虽然司马迁的《史记》把老子、韩非的传记合在一篇之内,并认为韩非子“其归本于黄、老”,但后世对于《韩非子》书中的《解老》《喻老》二篇仍有存疑,认为不是韩非手笔(例如蒋伯潜。而胡适甚至认为整部书只有20%是出自韩非之手)。
这两篇解读《老子》的文章,实在有精到之处。且看开篇“德者,内也;得者,外也”这个解读,就是一流的水平。比较奇怪的是,现在对“德”的解读,多认为《管子》的“德者,得也”是最好的解释。

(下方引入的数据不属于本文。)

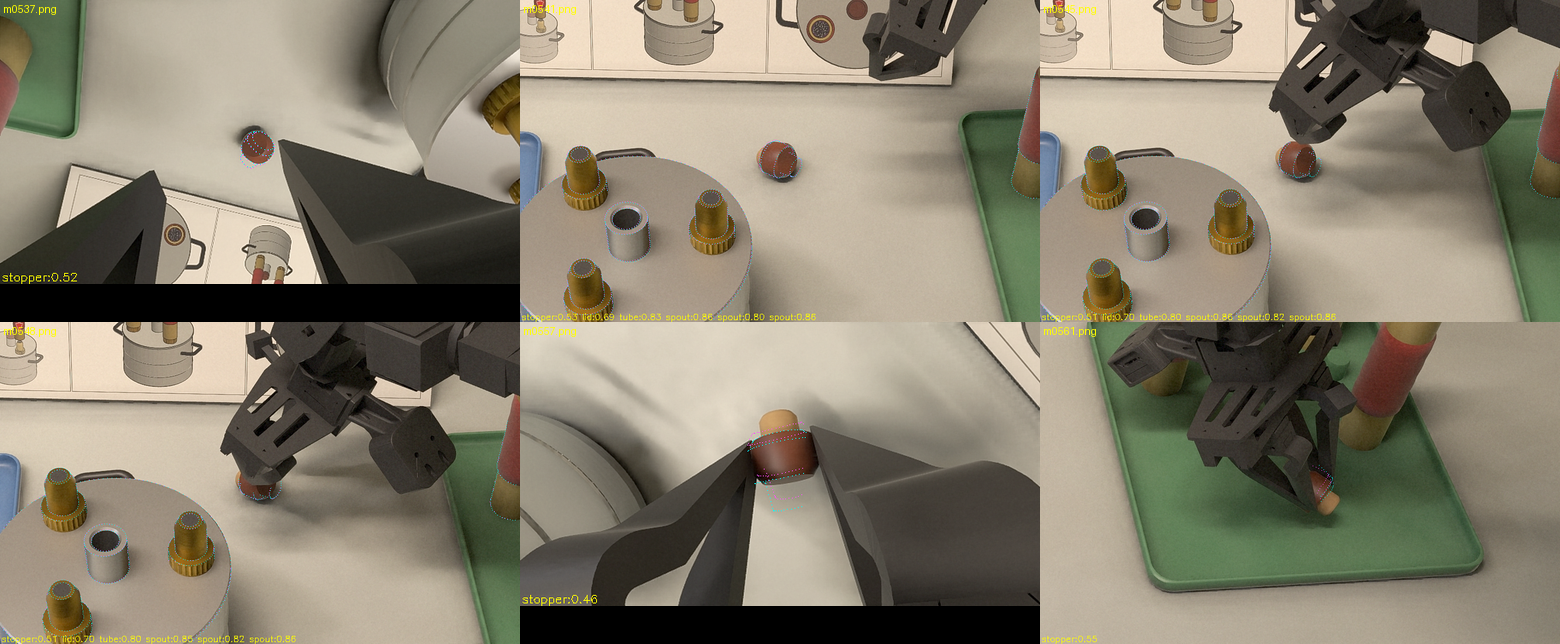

庄子说“定乎内外之分”,韩非子对老子的“德”之理解,正是如此。德是得之于心,得是得之于形,一个是内在,一个是外在,半点混淆不得。
庄子说“至人之用心若镜”,韩非子对“上德”的阐述“以无为集,以无欲成,以不思安,以不用固”,和庄子的“不将不迎,应而不藏,故能胜物而不伤”异曲同工。
因此,“德”自然不宜直接解释为“得”,应要明白其中内外之分,到底是“得了”还是“不得”。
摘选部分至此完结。